The 2017 great debate

Stephanie Caredes
written by Stephanie Caredes CTA *


On 16 August 2017, The Tax Institute held the 2017 great debate on the Australian tax system. This was a joint initiative of The Tax Institute and the Australian Tax Research Foundation.

The thought leader behind the debate was Senior Tax Counsel, Robert Deutsch. He selected key issues in our tax system and gathered tax professionals who are experts in their field to debate the merits of the following:
  • whether the current list of CGT events should be removed and replaced with a more coherent, conceptually based system
  • what the new rules could look like if all work-related deductions were abolished and provision was made for a one-off $1,000 annual deduction
  • what a simplified set of residency rules could look like for individuals and companies if the current rules were removed
  • what new rules could replace the CGT discount and negative gearing
  • changing the imputation system for a different model
  • whether the tax advantages for stapled securities should be ended
  • which categories of GST-free goods and services could now be excluded
  • whether the taxation of superannuation could be simplified, and if so, how.
The “real arguments” for and against a corporate tax rate cut were also explored.

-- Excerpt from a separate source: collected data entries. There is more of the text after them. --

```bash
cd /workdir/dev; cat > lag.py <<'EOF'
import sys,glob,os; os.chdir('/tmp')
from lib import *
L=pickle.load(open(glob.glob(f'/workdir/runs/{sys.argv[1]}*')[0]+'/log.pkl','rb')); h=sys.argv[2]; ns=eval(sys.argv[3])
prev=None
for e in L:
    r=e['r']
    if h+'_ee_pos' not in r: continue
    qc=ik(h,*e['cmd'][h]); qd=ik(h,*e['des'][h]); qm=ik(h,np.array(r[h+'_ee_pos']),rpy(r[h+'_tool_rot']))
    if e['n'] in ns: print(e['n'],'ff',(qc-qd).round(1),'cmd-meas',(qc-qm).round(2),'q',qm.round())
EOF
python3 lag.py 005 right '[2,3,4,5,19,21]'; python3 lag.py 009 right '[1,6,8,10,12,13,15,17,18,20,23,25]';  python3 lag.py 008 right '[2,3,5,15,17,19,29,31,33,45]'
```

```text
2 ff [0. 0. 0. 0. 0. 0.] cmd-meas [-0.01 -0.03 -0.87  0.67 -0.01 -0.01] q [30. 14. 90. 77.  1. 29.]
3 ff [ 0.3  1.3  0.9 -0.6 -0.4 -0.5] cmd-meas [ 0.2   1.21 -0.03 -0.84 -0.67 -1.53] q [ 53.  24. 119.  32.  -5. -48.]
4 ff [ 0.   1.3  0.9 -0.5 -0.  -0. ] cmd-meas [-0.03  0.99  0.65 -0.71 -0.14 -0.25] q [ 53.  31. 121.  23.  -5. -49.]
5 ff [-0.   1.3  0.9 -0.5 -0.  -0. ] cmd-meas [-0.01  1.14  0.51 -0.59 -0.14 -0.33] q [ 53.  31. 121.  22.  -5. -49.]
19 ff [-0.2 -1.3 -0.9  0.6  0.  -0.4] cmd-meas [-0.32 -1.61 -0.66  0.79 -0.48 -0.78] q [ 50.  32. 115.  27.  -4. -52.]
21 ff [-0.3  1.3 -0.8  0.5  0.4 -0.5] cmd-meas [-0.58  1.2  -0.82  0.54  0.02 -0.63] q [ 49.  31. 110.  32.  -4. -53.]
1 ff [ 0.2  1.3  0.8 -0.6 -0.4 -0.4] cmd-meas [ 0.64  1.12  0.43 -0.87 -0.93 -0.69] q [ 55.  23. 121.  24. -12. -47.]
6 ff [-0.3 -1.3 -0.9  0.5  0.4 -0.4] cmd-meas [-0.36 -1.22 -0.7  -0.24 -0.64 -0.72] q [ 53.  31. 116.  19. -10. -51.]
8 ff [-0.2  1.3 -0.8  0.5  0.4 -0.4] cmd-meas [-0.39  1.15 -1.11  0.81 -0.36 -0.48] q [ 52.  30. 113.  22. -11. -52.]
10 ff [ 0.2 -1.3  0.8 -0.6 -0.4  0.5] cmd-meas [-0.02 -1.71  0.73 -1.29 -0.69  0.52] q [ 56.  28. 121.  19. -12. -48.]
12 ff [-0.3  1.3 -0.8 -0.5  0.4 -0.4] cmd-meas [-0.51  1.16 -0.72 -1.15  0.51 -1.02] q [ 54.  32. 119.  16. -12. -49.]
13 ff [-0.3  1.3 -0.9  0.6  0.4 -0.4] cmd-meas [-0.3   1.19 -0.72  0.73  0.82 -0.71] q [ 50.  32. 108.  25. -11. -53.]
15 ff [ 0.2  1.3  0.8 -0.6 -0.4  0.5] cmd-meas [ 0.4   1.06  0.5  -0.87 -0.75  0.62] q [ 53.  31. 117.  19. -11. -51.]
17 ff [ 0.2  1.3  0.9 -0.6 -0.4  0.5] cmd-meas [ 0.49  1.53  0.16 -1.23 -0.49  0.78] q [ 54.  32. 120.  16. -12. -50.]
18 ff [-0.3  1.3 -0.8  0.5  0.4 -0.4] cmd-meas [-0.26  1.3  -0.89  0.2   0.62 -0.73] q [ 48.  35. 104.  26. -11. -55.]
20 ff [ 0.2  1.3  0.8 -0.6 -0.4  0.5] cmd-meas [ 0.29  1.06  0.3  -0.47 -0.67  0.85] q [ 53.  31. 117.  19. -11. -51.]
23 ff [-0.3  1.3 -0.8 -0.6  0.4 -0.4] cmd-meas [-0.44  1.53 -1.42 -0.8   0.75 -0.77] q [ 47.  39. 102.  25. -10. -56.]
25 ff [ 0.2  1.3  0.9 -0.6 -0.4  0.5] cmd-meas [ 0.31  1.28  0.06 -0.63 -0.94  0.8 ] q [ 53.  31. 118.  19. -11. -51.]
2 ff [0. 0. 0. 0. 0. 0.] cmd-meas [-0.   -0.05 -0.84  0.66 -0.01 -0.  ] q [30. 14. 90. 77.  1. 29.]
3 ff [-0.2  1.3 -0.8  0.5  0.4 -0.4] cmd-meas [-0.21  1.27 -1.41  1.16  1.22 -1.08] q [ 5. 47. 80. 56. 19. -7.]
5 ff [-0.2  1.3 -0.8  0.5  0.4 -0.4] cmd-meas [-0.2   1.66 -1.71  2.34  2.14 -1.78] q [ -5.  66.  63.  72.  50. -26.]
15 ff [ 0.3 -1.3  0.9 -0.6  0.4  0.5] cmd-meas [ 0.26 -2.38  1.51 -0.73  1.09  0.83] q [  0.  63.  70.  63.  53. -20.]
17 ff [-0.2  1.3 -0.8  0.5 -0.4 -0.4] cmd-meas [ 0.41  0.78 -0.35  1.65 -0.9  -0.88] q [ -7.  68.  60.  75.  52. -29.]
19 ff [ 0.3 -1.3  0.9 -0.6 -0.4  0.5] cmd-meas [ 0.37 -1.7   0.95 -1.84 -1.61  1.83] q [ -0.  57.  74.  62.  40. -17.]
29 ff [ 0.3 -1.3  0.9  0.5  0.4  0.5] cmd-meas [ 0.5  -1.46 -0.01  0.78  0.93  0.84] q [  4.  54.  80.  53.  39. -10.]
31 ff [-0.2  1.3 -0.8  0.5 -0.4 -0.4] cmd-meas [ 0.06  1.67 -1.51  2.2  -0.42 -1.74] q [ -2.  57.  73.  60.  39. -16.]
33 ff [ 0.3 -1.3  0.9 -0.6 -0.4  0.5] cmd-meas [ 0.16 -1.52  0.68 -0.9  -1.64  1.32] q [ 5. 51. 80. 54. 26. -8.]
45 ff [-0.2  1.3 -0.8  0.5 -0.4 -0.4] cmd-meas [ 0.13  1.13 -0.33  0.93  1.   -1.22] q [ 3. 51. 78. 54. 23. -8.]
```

The topics focused on key areas of Australia’s tax system and were hotly debated. The format of the day allowed the arguments to be put for and against the various propositions in a purer context than is usually available when stakeholders are responding to tax policy propositions.

Delegates were also able to question the debaters and proffer their own views on, and possible solutions to, the issues.

It is a rare circumstance where the merits of a policy proposition can be argued without an overarching aim of trying to achieve a particular outcome, usually to persuade the government towards one’s own views.

Feedback on the day from the delegates that I spoke with was that they very much enjoyed the event and are looking forward to the next one. It was a good opportunity to discuss and debate these issues freely.

The issues selected for debate on the day are just a starting point. There are many aspects of the tax system for which the merits of maintaining them should be debated in a public forum. It is only when they are highlighted and then debated by experts that we can test whether we have all the right elements in making the tax system as simple, efficient and transparent as it could be. We all know that we are far from that status and therefore there is much left to debate and discuss, all in the name of improving Australia’s tax system.

Another exciting announcement made at the event was that the Australian Tax Research Foundation will be awarding an annual research grant to an individual or a group of young tax professionals each year.

A publication from the materials of the event will also be published in the coming months under the banner of the Australian Tax Research Foundation. If you would like to stay informed, please contact taxpolicy@taxinstitute.com.au.


* Stephanie Caredes is The Tax Institute’s Tax Counsel. This article was first published in the October 2017 issue of the Institute’s member-only Taxation in Australia journal.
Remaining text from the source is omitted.